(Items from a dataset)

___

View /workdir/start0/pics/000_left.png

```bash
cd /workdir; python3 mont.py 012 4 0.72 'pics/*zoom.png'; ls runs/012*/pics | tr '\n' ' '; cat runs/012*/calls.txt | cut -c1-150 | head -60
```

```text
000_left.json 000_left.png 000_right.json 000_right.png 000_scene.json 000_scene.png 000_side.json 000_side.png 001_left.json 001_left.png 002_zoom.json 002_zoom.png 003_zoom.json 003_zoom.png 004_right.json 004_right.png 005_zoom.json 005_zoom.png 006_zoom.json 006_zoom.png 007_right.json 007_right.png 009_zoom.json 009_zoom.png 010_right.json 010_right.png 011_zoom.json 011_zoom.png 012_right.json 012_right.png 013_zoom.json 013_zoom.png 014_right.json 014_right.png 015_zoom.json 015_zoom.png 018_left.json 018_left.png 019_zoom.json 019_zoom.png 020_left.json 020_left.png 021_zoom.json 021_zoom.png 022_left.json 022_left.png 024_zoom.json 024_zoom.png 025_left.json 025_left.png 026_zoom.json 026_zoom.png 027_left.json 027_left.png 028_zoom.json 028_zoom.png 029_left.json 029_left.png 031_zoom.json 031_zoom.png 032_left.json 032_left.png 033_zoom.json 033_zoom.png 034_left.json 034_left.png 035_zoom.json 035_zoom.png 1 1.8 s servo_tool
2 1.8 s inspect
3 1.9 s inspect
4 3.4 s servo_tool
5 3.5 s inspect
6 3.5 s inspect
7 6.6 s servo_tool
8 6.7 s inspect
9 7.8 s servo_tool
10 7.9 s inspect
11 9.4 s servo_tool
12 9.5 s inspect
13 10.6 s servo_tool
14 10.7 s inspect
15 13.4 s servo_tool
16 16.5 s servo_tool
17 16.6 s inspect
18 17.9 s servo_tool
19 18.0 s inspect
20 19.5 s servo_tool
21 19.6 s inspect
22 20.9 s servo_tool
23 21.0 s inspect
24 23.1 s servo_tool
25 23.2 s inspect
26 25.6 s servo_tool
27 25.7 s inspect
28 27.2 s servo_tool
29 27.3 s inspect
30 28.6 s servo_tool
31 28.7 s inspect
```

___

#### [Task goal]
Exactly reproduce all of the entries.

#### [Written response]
View /workdir/start0/pics/000_left.png

```bash
cd /workdir; python3 mont.py 012 4 0.72 'pics/*zoom.png'; ls runs/012*/pics | tr '\n' ' '; cat runs/012*/calls.txt | cut -c1-150 | head -60
```

```text
000_left.json 000_left.png 000_right.json 000_right.png 000_scene.json 000_scene.png 000_side.json 000_side.png 001_left.json 001_left.png 002_zoom.json 002_zoom.png 003_zoom.json 003_zoom.png 004_right.json 004_right.png 005_zoom.json 005_zoom.png 006_zoom.json 006_zoom.png 007_right.json 007_right.png 009_zoom.json 009_zoom.png 010_right.json 010_right.png 011_zoom.json 011_zoom.png 012_right.json 012_right.png 013_zoom.json 013_zoom.png 014_right.json 014_right.png 015_zoom.json 015_zoom.png 018_left.json 018_left.png 019_zoom.json 019_zoom.png 020_left.json 020_left.png 021_zoom.json 021_zoom.png 022_left.json 022_left.png 024_zoom.json 024_zoom.png 025_left.json 025_left.png 026_zoom.json 026_zoom.png 027_left.json 027_left.png 028_zoom.json 028_zoom.png 029_left.json 029_left.png 031_zoom.json 031_zoom.png 032_left.json 032_left.png 033_zoom.json 033_zoom.png 034_left.json 034_left.png 035_zoom.json 035_zoom.png 1 1.8 s servo_tool
2 1.8 s inspect
3 1.9 s inspect
4 3.4 s servo_tool
5 3.5 s inspect
6 3.5 s inspect
7 6.6 s servo_tool
8 6.7 s inspect
9 7.8 s servo_tool
10 7.9 s inspect
11 9.4 s servo_tool
12 9.5 s inspect
13 10.6 s servo_tool
14 10.7 s inspect
15 13.4 s servo_tool
16 16.5 s servo_tool
17 16.6 s inspect
18 17.9 s servo_tool
19 18.0 s inspect
20 19.5 s servo_tool
21 19.6 s inspect
22 20.9 s servo_tool
23 21.0 s inspect
24 23.1 s servo_tool
25 23.2 s inspect
26 25.6 s servo_tool
27 25.7 s inspect
28 27.2 s servo_tool
29 27.3 s inspect
30 28.6 s servo_tool
31 28.7 s inspect
```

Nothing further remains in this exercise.